Ein weiser Mensch hat mir einmal gesagt, dass Liebe kein Wort ist, sondern eine Handlung. Das gleiche Konzept gilt für Fairness und Gerechtigkeit. Ohne Maßnahmen können wir im College-Basketball keine Fairness und Gerechtigkeit haben. Da die N. C. A. A. Kinder und Trainer eindeutig verletzt, indem sie sich weigert, nach ihren eigenen Regeln zu handeln, beenden wir die Scharade und lassen College-Athleten bezahlen.
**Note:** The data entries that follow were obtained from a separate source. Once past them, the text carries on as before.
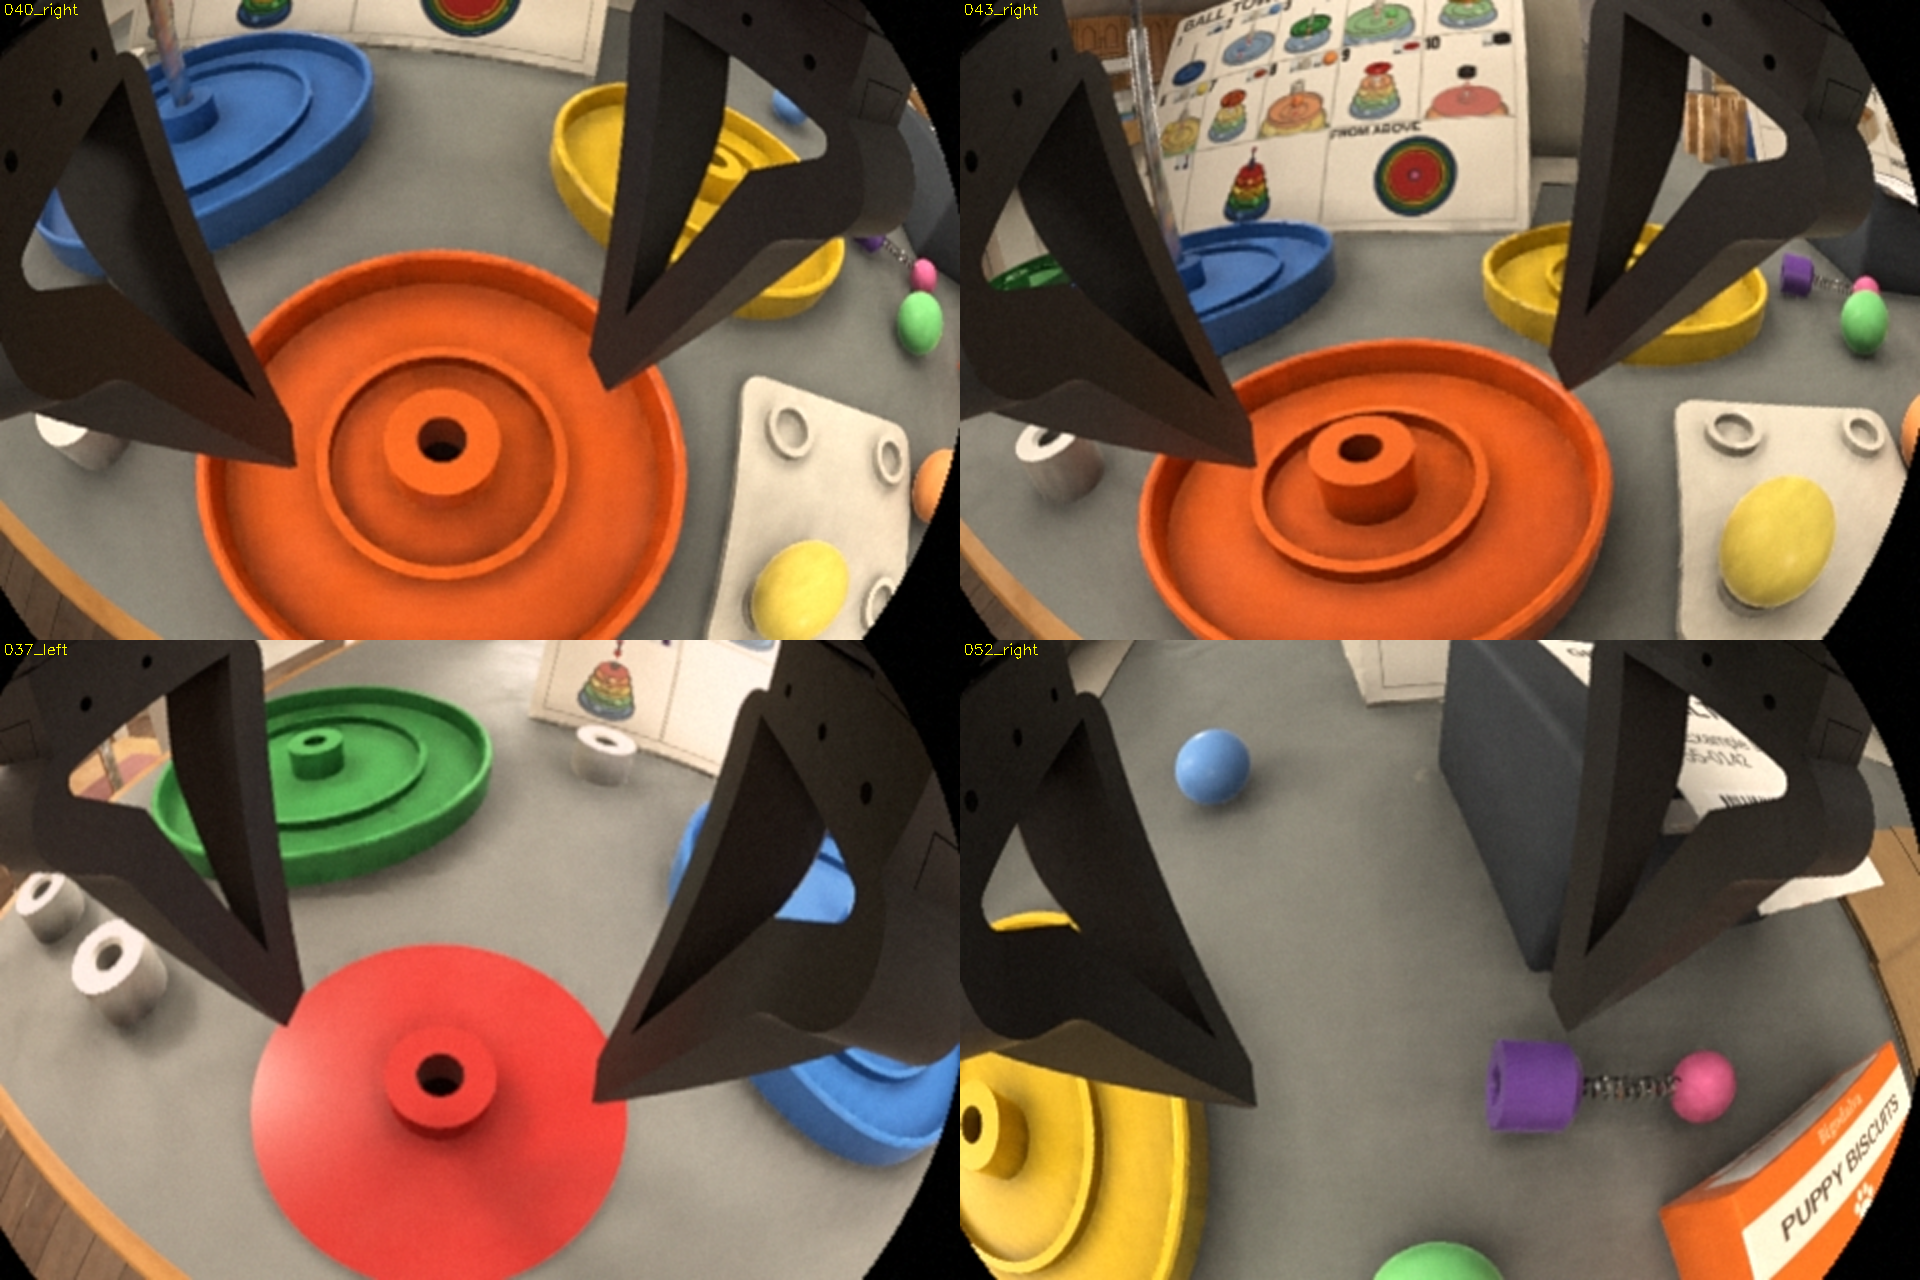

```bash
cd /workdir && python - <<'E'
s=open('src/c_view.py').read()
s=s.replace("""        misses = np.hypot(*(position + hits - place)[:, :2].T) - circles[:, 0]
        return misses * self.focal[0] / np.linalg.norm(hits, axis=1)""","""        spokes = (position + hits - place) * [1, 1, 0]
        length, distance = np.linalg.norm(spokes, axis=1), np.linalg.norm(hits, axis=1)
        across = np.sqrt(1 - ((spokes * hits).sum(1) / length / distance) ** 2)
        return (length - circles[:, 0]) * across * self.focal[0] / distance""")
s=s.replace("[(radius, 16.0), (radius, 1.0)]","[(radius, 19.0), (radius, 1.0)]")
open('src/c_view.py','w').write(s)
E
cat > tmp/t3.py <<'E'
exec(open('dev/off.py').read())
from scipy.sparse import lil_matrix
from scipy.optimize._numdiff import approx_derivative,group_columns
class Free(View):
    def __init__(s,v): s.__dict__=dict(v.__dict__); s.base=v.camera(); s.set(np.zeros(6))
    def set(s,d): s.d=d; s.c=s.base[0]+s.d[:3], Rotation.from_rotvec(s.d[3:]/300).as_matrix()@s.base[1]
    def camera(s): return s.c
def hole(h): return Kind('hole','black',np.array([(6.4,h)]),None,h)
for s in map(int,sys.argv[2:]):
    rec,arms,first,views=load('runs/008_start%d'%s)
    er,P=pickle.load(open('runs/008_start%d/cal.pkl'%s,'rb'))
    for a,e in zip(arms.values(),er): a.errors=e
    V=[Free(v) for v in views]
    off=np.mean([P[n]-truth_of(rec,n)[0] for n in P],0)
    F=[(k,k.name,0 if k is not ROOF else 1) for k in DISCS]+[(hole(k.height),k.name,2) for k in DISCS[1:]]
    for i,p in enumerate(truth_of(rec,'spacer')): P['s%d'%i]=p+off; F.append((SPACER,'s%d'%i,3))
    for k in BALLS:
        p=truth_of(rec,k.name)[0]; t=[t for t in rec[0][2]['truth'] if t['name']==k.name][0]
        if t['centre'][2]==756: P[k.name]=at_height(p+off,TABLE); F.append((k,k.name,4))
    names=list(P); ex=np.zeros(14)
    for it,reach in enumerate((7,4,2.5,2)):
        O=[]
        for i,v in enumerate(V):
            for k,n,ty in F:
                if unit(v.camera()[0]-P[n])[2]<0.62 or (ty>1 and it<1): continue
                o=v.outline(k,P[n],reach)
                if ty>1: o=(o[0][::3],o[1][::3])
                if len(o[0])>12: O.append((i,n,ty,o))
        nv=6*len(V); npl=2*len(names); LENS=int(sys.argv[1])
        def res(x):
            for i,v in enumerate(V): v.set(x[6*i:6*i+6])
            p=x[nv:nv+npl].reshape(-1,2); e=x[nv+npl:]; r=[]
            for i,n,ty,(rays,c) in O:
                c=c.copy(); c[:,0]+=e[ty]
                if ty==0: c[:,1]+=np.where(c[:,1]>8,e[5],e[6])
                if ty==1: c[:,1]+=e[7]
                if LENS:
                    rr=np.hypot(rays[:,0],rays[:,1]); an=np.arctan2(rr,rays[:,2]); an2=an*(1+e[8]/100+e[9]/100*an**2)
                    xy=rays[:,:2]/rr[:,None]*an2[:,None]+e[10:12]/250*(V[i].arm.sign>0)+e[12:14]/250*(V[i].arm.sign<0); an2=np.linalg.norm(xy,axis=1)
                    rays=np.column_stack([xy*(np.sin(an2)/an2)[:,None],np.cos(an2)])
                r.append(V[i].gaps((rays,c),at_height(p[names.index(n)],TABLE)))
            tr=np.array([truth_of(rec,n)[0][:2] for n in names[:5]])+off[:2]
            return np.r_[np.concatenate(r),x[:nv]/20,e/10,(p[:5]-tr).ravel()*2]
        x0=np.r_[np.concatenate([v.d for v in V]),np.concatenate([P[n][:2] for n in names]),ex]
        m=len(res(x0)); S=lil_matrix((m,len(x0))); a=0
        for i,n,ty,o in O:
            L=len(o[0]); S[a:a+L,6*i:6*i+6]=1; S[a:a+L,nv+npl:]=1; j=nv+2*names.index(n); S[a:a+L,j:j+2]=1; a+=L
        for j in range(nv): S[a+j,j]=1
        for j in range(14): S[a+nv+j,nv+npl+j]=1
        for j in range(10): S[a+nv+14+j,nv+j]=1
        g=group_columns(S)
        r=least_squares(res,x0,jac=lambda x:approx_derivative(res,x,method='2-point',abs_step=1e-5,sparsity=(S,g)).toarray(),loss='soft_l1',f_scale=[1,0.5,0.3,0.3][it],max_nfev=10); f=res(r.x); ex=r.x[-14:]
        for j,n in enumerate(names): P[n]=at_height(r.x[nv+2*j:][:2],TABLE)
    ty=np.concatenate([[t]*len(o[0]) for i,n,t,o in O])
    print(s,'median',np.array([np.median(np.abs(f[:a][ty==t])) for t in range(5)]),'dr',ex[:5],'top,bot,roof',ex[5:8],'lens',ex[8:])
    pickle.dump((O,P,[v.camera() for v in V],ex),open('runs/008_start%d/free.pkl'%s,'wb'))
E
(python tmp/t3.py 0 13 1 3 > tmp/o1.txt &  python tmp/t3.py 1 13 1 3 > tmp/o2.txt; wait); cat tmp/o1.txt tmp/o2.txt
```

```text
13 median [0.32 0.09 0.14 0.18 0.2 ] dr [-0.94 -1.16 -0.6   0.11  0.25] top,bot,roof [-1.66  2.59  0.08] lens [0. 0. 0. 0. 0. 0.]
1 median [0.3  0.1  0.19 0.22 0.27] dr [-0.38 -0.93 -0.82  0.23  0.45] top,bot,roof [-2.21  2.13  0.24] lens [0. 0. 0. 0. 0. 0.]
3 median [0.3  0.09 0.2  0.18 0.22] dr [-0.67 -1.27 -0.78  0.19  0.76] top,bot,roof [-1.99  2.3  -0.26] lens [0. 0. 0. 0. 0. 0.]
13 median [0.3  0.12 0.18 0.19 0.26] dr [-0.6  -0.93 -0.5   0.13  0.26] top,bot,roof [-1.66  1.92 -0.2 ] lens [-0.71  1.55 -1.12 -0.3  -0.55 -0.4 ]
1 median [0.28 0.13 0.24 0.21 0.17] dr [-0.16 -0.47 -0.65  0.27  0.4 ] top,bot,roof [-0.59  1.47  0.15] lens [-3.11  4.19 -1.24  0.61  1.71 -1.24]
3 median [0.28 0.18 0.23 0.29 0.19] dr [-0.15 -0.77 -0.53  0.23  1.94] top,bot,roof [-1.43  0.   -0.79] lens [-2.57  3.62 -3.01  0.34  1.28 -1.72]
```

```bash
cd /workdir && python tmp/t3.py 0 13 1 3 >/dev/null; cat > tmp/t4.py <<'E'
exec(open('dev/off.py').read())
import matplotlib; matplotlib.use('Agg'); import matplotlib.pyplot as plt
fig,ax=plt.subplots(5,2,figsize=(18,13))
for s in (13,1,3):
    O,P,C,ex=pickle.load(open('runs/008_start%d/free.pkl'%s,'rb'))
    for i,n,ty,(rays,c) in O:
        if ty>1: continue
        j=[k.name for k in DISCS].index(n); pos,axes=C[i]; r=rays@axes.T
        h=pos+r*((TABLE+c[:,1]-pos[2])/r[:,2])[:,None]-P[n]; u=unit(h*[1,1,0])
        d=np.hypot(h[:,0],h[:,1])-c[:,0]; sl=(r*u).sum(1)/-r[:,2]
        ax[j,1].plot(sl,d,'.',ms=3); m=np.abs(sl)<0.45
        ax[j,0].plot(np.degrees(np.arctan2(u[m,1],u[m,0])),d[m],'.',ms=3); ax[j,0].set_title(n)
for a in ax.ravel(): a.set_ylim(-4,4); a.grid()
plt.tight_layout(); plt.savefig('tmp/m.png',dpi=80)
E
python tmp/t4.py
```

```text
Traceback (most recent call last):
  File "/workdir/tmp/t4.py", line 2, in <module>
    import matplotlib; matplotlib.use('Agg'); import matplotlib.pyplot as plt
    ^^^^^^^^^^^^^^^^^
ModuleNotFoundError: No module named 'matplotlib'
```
John Thompson Jr. war von 1972 bis 1999 Basketballtrainer der Georgetown University und Autor der bevorstehenden “Ich kam als Schatten: Eine Autobiographie”, die mit dem Journalisten Jesse Washington geschrieben wurde und aus der dieser Aufsatz stammt. Herr Thompson starb am 30. August.